Contributor

Timothy Noah

Author, 'The Great Divergence: America's Growing Inequality Crisis And What We Can Do About It'

Timothy Noah is a senior editor at the New Republic, where he writes the TRB column and a blog. He was for a dozen years a senior writer at Slate, where he wrote the "Chatterbox" column, among other duties. Prior to that he was a Washington-based reporter for the Wall Street Journal, an assistant managing editor for U.S. News & World Report, a congressional correspondent for Newsweek, and an editor of the Washington Monthly (where he remains a contributing editor). Noah has written for a variety of other national publications, including the New York Times, the Washington Post, Harper's, and Fortune, and contributes frequent video essays to CBS Sunday Morning.

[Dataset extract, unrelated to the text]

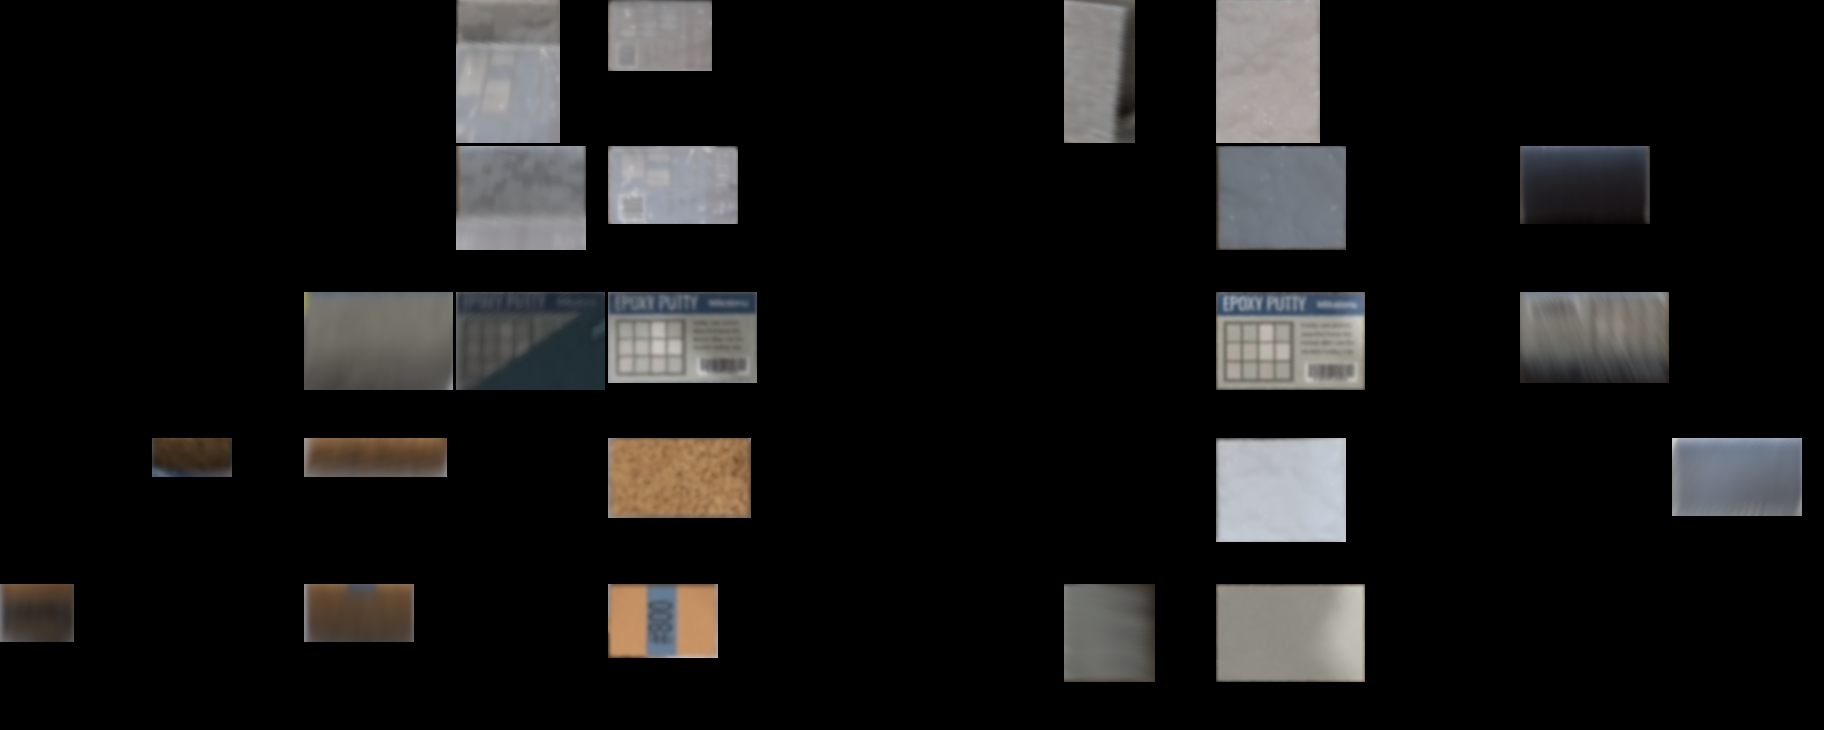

He received the 2011 Hillman Prize for a 10-part Slate series on income inequality in the U.S. that he subsequently expanded into his 2012 book, The Great Divergence: America's Growing Inequality Crisis And What We Can Do About It. He was also, in 2010, a National Magazine Award finalist for his Slate coverage of the health care bill. Noah edited two anthologies of the writings of his late wife, Marjorie Williams: the New York Times best-seller The Woman At The Washington Zoo (2005), which won the PEN/Martha Albrand Award, and Reputation (2008). More information about Marjorie and her books is at womanatthewashingtonzoo.com. A 1980 graduate of Harvard College, Noah lives in Washington, D.C., with his two teenage children.